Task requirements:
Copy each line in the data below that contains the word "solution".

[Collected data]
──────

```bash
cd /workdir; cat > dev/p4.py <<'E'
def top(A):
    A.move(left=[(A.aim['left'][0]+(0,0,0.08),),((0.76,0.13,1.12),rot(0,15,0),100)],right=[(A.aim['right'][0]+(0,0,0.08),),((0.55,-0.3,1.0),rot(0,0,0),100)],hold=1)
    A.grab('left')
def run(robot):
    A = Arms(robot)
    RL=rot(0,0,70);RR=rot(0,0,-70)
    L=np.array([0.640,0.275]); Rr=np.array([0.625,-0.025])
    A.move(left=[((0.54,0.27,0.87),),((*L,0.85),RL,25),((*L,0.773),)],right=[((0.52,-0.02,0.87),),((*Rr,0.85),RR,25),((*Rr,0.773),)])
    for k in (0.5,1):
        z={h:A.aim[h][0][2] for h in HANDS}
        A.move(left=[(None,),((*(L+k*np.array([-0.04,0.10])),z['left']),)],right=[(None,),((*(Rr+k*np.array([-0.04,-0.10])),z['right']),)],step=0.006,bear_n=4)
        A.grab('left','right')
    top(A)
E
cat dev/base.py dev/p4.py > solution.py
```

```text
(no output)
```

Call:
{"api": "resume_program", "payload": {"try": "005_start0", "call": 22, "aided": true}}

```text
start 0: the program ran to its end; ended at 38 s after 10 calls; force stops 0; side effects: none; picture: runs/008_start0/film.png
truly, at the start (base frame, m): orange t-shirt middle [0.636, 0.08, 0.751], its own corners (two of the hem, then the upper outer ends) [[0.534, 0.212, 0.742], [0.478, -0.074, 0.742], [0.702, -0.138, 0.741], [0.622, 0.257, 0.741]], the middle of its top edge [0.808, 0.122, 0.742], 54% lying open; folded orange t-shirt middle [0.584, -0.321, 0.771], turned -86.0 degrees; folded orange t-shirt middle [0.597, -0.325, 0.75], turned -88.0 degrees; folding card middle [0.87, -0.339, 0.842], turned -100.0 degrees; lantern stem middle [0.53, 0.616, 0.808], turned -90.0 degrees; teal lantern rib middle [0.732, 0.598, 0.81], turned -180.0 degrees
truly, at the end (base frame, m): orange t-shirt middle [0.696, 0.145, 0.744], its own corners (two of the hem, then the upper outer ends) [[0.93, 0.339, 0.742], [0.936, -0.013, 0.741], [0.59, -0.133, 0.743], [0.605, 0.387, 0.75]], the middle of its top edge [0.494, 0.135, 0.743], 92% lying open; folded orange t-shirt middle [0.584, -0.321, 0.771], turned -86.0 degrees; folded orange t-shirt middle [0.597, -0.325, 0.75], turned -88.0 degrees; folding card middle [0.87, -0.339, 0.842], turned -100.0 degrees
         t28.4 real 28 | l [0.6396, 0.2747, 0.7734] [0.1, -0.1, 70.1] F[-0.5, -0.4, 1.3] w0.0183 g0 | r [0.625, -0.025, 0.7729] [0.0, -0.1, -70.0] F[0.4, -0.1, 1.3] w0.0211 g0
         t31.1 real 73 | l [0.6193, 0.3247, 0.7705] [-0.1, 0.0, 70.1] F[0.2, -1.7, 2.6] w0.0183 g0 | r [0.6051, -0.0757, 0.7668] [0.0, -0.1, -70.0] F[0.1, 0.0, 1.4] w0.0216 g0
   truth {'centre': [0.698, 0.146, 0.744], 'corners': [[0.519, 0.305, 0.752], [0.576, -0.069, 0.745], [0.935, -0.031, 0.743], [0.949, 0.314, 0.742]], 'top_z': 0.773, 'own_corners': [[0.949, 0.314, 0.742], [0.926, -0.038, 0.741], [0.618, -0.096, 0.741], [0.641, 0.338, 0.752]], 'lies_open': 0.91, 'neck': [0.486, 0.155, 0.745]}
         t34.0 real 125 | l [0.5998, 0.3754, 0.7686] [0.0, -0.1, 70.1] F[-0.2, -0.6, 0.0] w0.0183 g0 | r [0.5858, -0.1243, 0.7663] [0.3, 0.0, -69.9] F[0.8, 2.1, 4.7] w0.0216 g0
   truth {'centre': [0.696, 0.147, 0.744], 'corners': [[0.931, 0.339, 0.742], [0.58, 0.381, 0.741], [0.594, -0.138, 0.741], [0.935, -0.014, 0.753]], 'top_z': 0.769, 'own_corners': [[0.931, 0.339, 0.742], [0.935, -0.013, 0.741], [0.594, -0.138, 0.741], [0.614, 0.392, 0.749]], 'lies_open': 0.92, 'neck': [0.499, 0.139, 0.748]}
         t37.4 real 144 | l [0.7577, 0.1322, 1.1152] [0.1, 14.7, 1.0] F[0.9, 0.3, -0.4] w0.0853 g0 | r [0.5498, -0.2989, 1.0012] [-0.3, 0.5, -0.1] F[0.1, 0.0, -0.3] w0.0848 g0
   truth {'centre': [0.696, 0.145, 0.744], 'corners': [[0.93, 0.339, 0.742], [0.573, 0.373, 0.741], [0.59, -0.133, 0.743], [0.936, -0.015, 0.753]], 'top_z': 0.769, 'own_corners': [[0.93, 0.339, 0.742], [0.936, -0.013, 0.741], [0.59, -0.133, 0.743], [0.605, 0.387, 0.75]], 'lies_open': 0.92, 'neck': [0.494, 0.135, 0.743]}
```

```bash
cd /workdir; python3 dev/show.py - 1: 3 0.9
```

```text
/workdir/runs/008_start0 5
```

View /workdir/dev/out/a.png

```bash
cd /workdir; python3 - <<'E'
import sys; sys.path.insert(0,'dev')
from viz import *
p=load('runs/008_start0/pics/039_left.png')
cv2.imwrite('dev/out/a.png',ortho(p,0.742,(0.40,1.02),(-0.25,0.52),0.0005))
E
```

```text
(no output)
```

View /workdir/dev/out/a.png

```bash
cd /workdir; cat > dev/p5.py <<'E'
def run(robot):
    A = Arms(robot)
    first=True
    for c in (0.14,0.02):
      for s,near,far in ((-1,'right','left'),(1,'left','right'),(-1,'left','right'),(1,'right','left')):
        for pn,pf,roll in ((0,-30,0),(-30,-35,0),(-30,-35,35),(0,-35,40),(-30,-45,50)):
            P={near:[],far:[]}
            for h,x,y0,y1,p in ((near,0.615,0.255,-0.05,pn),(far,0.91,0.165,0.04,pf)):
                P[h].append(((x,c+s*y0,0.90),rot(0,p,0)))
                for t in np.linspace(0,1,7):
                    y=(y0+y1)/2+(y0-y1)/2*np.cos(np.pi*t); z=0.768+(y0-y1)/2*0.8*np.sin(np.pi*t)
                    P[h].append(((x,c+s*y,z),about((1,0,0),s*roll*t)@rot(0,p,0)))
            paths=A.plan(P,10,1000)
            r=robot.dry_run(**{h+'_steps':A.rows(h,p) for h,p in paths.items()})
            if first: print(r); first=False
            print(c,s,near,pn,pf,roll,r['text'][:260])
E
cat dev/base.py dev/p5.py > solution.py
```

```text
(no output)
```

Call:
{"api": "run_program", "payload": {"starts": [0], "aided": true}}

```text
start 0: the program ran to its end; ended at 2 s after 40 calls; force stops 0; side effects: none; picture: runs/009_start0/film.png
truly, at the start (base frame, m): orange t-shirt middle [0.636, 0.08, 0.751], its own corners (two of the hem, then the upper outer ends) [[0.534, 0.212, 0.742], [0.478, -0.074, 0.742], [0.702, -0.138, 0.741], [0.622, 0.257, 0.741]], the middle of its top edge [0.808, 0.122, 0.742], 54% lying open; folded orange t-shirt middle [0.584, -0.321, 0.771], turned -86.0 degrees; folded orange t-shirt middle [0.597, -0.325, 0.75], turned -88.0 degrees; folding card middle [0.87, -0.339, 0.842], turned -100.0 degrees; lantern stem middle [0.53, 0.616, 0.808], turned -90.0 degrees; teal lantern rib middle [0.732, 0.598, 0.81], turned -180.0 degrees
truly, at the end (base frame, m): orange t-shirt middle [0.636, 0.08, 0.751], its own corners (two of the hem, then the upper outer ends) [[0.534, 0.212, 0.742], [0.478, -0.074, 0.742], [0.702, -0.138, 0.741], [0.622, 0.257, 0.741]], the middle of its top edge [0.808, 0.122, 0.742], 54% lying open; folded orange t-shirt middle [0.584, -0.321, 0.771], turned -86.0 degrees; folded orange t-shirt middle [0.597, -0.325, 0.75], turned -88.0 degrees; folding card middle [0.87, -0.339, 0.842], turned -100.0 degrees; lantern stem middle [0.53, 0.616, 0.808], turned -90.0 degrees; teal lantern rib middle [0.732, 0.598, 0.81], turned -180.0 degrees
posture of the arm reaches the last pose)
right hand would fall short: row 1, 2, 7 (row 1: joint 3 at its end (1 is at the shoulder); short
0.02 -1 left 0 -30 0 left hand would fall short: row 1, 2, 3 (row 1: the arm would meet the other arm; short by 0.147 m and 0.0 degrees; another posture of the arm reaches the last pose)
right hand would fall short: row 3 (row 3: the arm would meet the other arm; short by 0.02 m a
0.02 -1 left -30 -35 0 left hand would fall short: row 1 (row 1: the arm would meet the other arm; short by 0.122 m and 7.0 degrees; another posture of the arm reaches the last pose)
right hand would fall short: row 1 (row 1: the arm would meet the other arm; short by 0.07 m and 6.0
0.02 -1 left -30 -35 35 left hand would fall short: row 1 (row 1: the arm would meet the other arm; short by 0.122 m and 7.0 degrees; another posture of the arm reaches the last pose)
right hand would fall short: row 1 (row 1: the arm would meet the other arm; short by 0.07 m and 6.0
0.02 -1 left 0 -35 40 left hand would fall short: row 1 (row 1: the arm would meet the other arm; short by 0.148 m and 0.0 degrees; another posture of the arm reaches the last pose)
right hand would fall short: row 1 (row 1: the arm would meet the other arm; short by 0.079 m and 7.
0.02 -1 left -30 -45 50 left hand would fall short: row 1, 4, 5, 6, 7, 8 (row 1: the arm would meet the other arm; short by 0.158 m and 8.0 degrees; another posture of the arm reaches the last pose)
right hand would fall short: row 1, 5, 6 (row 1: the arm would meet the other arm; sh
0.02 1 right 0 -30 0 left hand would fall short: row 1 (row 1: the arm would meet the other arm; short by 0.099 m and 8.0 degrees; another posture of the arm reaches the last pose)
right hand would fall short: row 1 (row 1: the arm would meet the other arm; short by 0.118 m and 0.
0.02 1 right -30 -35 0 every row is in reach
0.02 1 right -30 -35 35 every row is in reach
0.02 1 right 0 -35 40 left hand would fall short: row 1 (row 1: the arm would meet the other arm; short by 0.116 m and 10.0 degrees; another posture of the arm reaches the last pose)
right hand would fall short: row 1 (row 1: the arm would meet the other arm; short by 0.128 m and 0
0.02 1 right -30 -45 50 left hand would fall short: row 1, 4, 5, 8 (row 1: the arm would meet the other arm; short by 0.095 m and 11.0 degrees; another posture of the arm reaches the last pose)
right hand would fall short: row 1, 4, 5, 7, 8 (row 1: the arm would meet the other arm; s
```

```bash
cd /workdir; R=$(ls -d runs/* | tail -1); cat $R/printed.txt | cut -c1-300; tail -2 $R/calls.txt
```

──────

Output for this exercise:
cat dev/base.py dev/p4.py > solution.py
cat dev/base.py dev/p5.py > solution.py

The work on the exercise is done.